My brain has made running a warning. A warning for threats. A warning for them. A warning for The Hooded Figures.

And this is why my body decided to have a panic attack during the middle of my run. I felt my breath getting shorter, forming small puffs of smoke that I have choked out in the cold winter night. I can't breathe at all. I was gasping for air, I was desperate to be able to breathe in more air. The tightness in my chest had only increased, clenching painfully around my heart.

My legs finally gave out from running while having a panic attack, stumbling in the dark street. The only light source being the street light above me

I can't take it anymore.

I grasped tightly onto the lamp post, breathing heavily. You can do this, just breathe in and out like you used to do. I listened to my own advice and sucked in a large breath, before exhaling.

I was finally able to catch my breath again. I was finally away from the hooded figure. I was finally safe again.... at least for now. Feeling my body being unable to support my body anymore, I slid onto the pavement, feeling weak. Both Emotionally and Physically. It's the fifth time now, give me a break, I just moved here for fuck's sake.

I felt my eyes welled up with tears. I tried blinking them away. Even if I was able to blink my tears away, I still wasn't able to take the sinking feeling away from my chest.

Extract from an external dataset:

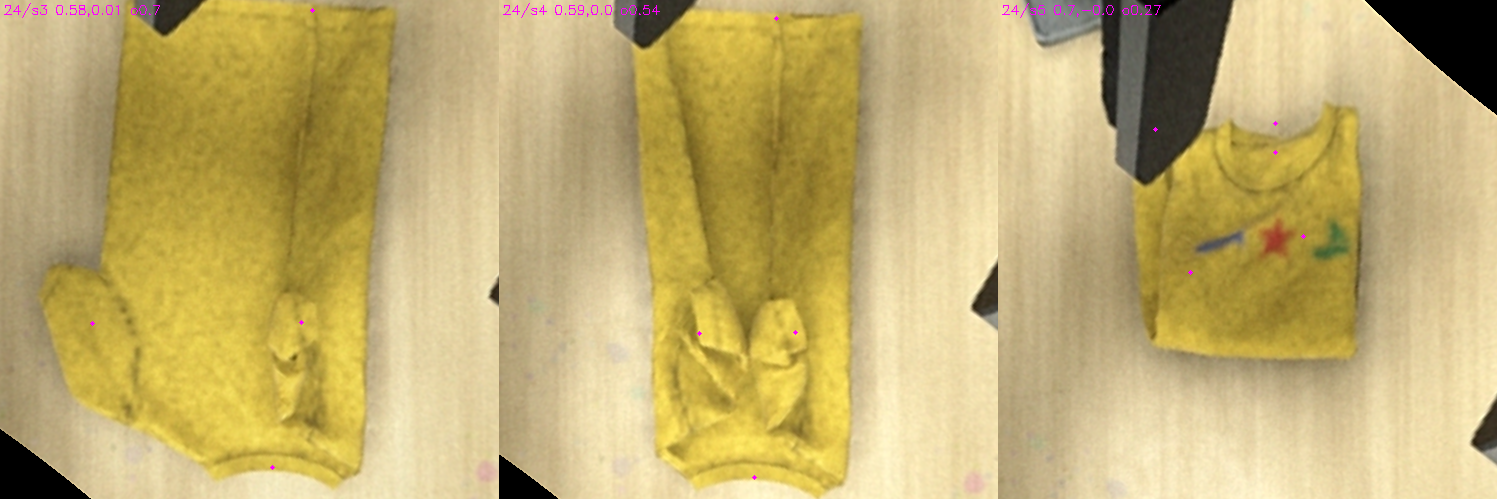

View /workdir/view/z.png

I hated this. Feeling this helpless in the dark night, sitting under the lamp post on the pavement. It's been three years, they still kept bothering me, I just wanted a break from everything. That's why I moved to Salinas, to just have a break, and hope that they don't find me yet, I still have a year before the torture ends, but who knows... I could die a year later, in that game.

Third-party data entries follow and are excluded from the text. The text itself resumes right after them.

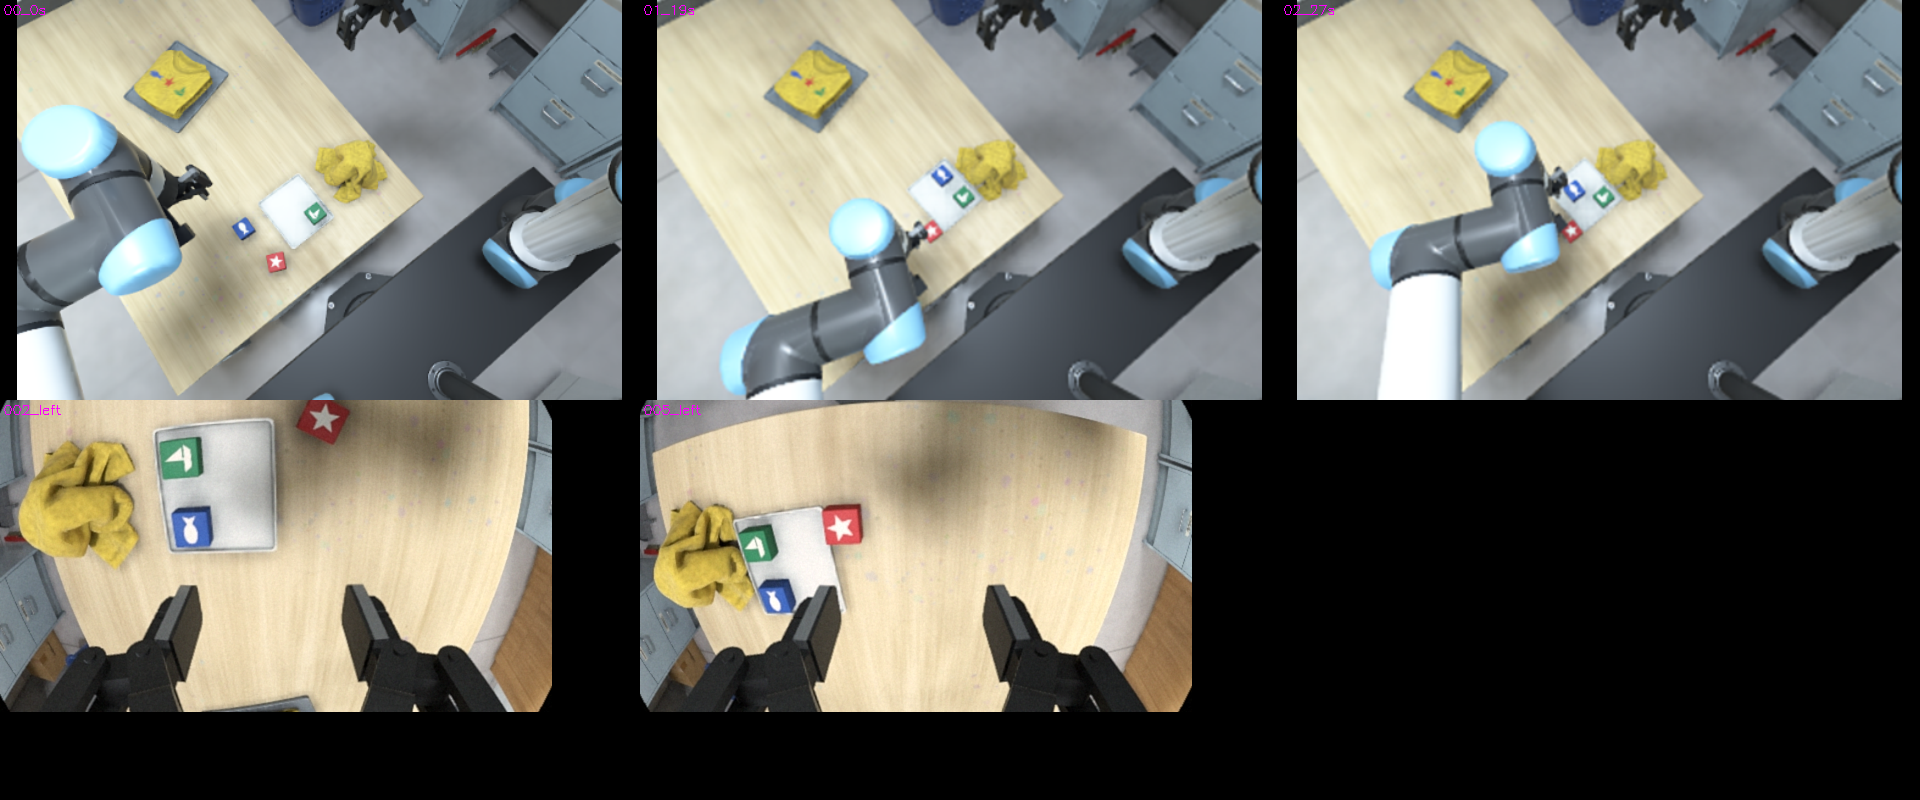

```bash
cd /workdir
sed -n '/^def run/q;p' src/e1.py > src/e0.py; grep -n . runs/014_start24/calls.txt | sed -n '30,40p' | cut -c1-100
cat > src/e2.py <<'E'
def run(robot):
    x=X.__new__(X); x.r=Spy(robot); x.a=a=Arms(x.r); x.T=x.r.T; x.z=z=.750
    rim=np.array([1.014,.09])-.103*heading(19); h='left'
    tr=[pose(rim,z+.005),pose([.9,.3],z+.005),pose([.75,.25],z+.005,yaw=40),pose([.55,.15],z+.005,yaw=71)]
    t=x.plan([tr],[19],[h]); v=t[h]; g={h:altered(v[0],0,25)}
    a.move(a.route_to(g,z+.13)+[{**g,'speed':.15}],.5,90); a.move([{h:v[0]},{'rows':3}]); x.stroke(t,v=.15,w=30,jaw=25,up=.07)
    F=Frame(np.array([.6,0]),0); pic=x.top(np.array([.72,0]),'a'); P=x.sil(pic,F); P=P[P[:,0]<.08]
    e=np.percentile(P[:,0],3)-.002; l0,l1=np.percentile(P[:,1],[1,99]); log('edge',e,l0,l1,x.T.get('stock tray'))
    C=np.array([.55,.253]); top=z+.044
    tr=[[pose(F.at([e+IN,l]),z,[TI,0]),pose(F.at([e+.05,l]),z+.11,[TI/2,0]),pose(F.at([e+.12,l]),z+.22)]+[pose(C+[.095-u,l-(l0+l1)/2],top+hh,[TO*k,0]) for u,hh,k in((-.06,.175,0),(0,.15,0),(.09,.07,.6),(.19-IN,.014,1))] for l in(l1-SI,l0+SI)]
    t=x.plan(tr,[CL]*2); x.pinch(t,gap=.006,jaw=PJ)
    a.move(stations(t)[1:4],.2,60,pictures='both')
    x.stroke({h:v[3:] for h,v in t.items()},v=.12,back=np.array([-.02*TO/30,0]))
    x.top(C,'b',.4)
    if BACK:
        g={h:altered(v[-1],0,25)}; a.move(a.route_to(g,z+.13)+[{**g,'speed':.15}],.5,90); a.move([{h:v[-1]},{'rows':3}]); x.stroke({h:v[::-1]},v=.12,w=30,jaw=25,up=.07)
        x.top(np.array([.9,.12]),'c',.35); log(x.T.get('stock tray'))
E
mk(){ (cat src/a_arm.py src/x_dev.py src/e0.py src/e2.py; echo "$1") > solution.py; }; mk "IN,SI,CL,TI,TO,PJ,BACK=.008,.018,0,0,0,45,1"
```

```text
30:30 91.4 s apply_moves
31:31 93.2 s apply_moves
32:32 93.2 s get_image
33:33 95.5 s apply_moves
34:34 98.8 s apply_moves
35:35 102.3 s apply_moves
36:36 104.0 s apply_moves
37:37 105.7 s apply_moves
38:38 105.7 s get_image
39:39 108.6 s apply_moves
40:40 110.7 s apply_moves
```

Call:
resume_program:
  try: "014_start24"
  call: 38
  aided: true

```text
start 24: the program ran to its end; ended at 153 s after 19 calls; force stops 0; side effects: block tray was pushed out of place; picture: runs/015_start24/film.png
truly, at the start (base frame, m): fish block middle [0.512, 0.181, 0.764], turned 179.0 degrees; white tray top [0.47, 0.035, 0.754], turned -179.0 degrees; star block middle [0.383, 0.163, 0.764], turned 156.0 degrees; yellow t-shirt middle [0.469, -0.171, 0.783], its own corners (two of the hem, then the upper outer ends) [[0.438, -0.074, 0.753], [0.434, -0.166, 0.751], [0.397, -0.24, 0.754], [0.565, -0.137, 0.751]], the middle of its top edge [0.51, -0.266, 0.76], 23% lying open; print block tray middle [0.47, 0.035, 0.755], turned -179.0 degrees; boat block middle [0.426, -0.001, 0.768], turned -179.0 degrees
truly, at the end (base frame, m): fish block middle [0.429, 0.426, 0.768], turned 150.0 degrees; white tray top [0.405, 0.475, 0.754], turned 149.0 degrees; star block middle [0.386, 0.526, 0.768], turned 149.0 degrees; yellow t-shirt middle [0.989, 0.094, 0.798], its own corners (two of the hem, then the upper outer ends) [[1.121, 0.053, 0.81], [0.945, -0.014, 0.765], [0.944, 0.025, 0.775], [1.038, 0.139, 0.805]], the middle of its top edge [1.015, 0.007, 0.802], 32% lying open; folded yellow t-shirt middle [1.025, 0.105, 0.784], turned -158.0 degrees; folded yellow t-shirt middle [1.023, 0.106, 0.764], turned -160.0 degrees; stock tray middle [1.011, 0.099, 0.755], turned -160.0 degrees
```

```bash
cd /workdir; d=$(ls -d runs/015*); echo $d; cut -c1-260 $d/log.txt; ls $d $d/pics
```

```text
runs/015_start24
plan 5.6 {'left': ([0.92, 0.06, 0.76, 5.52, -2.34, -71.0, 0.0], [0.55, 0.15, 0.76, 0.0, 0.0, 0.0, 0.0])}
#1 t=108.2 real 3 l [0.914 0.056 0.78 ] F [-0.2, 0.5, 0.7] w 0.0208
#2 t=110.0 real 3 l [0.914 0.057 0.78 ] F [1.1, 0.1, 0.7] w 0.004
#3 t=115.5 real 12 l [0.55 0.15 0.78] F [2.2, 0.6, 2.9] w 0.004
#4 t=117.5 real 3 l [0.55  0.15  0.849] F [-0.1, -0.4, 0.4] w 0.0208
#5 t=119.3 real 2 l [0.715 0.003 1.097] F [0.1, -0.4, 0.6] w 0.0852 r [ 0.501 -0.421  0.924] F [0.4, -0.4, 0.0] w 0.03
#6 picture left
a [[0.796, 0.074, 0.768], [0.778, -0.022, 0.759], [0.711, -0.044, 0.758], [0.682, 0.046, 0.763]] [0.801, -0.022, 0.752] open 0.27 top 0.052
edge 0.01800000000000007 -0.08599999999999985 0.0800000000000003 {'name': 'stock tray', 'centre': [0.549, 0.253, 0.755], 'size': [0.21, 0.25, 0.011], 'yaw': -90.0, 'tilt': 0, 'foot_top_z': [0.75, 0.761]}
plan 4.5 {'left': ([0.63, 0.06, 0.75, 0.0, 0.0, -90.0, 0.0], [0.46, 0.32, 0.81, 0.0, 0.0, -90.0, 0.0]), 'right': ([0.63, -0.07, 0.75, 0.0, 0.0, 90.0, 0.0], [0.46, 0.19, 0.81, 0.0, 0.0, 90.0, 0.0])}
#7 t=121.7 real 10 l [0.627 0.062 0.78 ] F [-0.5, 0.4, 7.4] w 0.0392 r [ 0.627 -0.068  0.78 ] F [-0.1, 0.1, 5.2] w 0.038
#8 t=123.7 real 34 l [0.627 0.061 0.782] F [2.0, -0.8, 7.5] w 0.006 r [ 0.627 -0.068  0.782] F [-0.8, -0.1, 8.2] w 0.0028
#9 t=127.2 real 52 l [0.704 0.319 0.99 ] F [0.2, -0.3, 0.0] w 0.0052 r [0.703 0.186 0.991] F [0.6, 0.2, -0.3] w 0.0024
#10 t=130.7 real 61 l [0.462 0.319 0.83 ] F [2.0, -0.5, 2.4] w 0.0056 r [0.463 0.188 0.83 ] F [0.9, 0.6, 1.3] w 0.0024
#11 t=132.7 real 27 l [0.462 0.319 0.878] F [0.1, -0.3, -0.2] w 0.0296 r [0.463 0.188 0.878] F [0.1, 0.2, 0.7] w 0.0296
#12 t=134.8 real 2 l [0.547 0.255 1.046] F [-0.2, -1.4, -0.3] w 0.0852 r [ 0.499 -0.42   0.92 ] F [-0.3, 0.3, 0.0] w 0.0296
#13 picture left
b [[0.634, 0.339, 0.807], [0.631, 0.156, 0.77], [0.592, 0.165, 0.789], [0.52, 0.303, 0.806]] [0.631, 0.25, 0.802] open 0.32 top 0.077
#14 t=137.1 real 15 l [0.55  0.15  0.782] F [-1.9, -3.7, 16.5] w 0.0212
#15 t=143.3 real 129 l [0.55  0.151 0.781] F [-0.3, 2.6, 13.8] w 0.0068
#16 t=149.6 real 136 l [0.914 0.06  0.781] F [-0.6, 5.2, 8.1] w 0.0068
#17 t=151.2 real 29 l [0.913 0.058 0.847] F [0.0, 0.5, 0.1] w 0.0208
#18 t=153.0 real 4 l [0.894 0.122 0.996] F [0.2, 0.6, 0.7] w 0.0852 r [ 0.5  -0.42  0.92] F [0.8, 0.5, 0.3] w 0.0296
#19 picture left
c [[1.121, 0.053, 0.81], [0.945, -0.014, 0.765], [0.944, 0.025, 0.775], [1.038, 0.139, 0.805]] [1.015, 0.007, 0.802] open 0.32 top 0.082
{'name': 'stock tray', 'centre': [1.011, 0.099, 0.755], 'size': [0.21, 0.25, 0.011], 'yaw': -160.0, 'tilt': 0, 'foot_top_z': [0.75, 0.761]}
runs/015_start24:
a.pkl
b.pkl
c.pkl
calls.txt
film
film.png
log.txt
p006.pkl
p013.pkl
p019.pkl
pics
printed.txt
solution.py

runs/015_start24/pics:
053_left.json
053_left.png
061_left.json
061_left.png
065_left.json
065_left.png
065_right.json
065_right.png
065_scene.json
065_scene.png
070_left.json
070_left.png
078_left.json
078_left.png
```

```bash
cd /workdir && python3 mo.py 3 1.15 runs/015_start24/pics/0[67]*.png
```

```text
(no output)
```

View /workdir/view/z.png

But I was determined to survive this stupid game, the 'Radar Game' to be exact. I know if I don't survive this stupid game, Dylan would lose everything. I was his only family member left. Not that our parents died, but.. they just didn't care. He neglected us, while my whore of a mother left us.

It was hard for Dylan to leave New York, a place where we find more comfort and warmth than my own house, or 'mansion'. But Dylan quickly realized that it was time for us to leave, ever since that 'wake up call' and that he was also sick of this game. He stopped holding onto the small hope that one day our 'mom' or 'dad' will come back to their senses and start to regard us.